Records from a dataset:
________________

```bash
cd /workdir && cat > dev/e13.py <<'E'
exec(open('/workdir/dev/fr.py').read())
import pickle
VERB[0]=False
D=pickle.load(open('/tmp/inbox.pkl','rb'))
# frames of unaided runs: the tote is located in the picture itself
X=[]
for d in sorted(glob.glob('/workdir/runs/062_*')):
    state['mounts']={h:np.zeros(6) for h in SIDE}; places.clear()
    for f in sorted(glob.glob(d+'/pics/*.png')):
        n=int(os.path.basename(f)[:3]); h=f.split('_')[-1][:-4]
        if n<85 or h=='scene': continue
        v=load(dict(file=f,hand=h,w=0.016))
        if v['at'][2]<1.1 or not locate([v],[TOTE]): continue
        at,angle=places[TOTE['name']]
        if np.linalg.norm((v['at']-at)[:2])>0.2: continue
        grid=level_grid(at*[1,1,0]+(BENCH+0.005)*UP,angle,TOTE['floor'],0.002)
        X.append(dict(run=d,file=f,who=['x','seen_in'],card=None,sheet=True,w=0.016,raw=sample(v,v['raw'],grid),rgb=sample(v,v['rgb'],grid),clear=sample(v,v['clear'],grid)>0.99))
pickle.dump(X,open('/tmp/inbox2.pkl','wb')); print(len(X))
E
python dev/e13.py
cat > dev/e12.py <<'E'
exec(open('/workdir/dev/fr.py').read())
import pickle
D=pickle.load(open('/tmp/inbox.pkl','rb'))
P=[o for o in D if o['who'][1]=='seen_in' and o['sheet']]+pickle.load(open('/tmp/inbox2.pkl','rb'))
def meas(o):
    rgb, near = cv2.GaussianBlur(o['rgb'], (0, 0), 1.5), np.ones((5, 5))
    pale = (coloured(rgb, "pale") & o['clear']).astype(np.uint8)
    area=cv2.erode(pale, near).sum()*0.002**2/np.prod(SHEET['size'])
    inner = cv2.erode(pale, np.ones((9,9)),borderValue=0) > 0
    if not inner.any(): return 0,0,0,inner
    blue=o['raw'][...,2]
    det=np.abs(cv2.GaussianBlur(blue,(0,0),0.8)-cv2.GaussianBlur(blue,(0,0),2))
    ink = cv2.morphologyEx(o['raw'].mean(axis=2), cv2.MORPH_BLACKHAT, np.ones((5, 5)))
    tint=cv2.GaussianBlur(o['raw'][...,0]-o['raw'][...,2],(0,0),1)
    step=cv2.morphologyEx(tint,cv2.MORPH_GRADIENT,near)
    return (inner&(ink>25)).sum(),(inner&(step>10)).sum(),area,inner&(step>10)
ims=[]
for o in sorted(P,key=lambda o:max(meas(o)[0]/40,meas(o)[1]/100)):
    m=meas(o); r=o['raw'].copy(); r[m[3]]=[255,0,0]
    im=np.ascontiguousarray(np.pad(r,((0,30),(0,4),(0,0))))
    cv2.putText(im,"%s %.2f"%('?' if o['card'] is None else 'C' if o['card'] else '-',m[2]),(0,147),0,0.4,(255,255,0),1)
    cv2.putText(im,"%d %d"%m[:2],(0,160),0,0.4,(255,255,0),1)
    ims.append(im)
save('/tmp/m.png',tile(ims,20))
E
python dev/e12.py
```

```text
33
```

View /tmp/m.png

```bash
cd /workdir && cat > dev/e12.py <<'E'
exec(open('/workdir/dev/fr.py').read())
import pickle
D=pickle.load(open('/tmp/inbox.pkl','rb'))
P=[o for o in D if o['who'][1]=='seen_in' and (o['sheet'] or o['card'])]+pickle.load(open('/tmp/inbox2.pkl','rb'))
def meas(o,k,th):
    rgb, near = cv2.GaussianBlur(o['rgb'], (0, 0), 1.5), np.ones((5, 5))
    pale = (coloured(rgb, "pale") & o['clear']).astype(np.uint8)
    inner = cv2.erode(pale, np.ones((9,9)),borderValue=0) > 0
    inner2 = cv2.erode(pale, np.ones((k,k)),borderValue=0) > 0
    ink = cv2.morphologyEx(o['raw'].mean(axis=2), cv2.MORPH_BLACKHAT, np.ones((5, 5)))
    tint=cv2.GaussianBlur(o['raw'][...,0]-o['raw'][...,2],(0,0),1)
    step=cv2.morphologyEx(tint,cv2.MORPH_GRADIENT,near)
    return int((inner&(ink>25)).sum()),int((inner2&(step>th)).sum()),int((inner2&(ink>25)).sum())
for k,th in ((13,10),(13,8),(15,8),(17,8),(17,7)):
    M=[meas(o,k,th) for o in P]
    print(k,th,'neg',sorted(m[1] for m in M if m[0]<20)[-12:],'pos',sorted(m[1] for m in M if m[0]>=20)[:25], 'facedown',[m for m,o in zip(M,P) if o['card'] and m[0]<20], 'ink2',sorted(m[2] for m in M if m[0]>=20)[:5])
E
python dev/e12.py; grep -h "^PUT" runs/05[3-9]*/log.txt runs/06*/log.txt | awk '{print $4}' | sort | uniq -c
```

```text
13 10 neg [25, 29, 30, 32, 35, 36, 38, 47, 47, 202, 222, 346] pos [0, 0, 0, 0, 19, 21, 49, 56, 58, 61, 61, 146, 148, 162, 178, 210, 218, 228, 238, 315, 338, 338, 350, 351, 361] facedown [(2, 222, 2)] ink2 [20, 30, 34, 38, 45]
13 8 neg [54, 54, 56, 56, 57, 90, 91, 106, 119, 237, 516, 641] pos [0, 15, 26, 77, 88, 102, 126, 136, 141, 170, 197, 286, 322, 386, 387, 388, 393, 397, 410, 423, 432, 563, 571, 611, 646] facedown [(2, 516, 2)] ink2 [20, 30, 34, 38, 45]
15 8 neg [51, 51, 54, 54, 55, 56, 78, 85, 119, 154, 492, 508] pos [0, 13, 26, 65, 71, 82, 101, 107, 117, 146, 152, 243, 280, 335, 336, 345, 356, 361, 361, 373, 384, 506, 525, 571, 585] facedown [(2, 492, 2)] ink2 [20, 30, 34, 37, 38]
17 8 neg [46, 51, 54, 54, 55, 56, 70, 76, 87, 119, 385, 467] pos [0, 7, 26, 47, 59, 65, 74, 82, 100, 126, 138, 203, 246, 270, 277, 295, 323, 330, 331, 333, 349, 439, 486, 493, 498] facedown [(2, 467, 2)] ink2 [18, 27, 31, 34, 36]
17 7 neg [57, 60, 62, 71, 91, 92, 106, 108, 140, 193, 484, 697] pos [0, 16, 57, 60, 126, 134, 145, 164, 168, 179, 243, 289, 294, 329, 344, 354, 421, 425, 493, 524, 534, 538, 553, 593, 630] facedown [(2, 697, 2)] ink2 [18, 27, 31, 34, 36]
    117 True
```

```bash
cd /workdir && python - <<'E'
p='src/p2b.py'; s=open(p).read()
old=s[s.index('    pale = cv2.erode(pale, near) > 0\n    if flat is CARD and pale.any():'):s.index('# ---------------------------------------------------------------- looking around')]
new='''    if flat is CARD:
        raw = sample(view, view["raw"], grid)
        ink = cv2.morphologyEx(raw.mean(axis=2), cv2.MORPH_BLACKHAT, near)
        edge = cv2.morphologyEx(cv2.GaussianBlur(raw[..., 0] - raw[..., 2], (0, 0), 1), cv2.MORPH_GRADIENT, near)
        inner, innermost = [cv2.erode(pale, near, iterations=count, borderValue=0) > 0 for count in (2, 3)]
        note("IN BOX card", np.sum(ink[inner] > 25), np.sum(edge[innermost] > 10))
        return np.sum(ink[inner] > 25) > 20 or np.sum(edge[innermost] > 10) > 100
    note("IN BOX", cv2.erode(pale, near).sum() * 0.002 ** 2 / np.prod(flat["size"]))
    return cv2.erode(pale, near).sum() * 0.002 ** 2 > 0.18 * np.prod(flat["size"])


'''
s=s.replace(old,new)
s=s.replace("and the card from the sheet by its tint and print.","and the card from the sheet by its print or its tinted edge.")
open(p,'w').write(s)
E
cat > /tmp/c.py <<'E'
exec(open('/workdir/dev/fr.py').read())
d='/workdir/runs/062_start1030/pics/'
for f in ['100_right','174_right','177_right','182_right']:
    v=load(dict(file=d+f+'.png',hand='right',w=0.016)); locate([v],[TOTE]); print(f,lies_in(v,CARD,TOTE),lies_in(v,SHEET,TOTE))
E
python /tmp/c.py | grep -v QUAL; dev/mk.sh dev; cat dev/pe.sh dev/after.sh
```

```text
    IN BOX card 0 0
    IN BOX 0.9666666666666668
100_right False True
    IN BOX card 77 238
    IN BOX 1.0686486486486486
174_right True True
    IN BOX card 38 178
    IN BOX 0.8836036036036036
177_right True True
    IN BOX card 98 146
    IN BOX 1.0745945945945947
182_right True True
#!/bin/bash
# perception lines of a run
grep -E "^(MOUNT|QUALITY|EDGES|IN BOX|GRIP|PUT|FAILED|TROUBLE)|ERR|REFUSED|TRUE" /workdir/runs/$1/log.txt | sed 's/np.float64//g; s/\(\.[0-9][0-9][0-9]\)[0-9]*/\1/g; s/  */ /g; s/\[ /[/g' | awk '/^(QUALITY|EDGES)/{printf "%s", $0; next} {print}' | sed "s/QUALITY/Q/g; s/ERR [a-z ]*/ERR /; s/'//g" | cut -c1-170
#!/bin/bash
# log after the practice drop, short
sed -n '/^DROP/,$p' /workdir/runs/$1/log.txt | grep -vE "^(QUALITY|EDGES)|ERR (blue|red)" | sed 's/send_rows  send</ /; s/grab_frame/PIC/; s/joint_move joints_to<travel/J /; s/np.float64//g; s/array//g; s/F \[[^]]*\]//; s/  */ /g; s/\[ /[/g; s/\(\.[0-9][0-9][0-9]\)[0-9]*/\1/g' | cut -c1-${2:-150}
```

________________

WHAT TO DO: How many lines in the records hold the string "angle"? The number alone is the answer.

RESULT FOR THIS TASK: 2